LENDERS may be falling over themselves to extend home loans. Getting a loan, however, will fulfil only 85% of your requirement, as banks are not allowed to fund 100% of the property's value. The 85% limit is placed to ensure that the borrower has a substantial stake in the house. It also ensures that even if property prices crash, the lender has adequate security against the loan. This condition, though, may pose difficulties for borrowers - particularly young buyers with decent salaries, but inadequate savings to make a down payment. While they can consider taking additional loans, they should ensure that they can afford the EMIs of both the loans. The thumb rule is that a young individual's EMI outgo should not exceed 50-65% of the gross income.

Also, remember that taking a personal loan affects your home loan repayment capacity. Mortgage lenders consider your loan eligibility based on your repayment capacity. A number of factors are taken into account when assessing the repayment capacity, such as income, age, qualifications, work experience, the number of dependents, job profile, spouse's income (if any), assets, liabilities (which include personal loans), continuity of occupation and savings history. One route is to borrow against liquid assets as they come at a cheaper cost compared to personal loans and credit cards.

LOAN AGAINST LIFE POLICIES

This could be the best option, particularly if the life insurance company lends the amount, in which case you stand to benefit on two counts - the relatively low interest rate and a convenient repayment schedule. However, you can borrow only against endowment policies, and not term or unit-linked plans. LIC allows you to borrow up to 90% of the surrender value of the policy, for which, you will be charged an interest of 9%, to be paid half-yearly. Else, you can choose to let the loan amount be deducted at the time of claim payments. Alternatively, you can raise a loan by pledging your insurance policy with a bank. In either case, in the event of your demise, the benefits repay the loan outstanding and any surplus leftover is paid to your nominees.

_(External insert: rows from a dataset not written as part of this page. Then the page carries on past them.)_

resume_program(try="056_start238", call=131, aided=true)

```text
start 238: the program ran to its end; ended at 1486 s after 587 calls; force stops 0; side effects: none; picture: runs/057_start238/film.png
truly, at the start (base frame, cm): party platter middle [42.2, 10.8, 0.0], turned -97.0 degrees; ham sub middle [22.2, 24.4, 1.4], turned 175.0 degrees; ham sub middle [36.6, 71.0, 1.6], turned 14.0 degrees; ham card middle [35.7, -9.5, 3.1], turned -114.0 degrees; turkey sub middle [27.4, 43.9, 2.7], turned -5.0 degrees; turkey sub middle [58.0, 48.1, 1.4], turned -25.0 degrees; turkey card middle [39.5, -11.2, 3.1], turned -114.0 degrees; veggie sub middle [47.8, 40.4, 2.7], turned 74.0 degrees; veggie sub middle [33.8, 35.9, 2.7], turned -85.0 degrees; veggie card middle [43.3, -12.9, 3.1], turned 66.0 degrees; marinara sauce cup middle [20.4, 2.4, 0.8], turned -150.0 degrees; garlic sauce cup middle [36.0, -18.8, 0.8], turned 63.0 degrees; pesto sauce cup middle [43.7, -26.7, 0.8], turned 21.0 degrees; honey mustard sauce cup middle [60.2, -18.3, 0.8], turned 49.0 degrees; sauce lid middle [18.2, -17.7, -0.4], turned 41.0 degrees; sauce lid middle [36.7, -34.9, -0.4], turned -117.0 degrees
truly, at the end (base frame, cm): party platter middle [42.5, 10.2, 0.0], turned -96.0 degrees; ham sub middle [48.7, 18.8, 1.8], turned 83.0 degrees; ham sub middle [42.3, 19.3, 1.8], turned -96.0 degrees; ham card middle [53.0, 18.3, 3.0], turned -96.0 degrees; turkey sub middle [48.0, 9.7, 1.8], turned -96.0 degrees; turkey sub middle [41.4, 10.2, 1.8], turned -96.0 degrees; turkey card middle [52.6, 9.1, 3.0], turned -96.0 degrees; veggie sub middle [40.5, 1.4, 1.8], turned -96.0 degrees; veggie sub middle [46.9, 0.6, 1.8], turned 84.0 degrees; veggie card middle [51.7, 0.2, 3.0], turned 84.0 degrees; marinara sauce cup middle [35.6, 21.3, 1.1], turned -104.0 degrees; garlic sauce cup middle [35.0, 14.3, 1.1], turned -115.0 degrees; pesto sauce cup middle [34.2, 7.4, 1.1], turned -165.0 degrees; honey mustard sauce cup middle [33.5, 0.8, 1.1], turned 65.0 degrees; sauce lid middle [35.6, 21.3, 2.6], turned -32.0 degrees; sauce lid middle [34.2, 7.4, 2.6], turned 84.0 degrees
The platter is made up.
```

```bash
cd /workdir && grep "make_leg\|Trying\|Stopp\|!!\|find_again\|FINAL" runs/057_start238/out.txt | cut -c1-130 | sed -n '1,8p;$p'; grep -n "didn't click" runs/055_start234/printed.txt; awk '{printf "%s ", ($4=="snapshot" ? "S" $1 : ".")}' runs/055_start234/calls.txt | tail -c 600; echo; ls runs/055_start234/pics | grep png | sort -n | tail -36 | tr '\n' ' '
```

LOAN AGAINST SECURITIES & FDS

If you do not wish to liquidate your investments in equity shares, mutual funds, fixed deposits, national savings certificates, etc, you can consider borrowing against the same. Typically, the loan amount does not exceed 50% of the securities' valuation. "Pledging of shares can be considered if one is not keen on selling shares due to market conditions or expectation of better returns. This is because if the market falls, there would be pressure to close a part of the loan to take care of banks' margin requirements," advises Anil Rego, CEO of financial planning firm, Right Horizons.

LOAN AGAINST GOLD JEWELLERY

One of the most commonly-owned asset in the country, gold jewellery can come in handy during times like these. Available for tenures between six and 12 months, the processing for this category of loans is relatively hassle-free. Banks like HDFC provide loan up to 80% of the ornaments' value, or Rs 10 lakh.

PF & PPF WITHDRAWALS

While withdrawing from your provident fund and public provident fund can be considered, you need to remember that doing so will set back the entire process of retirement planning, or providing for children's education. PF withdrawals (even within five years' continuous employment) will not attract tax if the purpose is house purchase. This apart, you can also avail of a loan on your PF. To dip into your PPF, you need to have maintained it for at least seven years. You are allowed to make one withdrawal - 50% of your PPF balance at the end of the fourth preceding financial year - every year from the seventh year onwards.

EMPLOYER LOANS

Most employers provide low-cost loans in the form of advances. Besides this, several employers include LTA as a part of cost to the company and are open to making a taxable cash payment.

PERSONAL LOANS & CREDIT CARDS

Being unsecured loans, they come with exorbitant interest rates (up to 40% in case of credit cards), and hence, are not advisable, particularly if you are seeking a high-value loan of over Rs 50 lakh. For small-ticket loans too, you should consider exercising this option only if you are expecting any fund inflow, which can be used to completely repay the unsecured debt in the near future.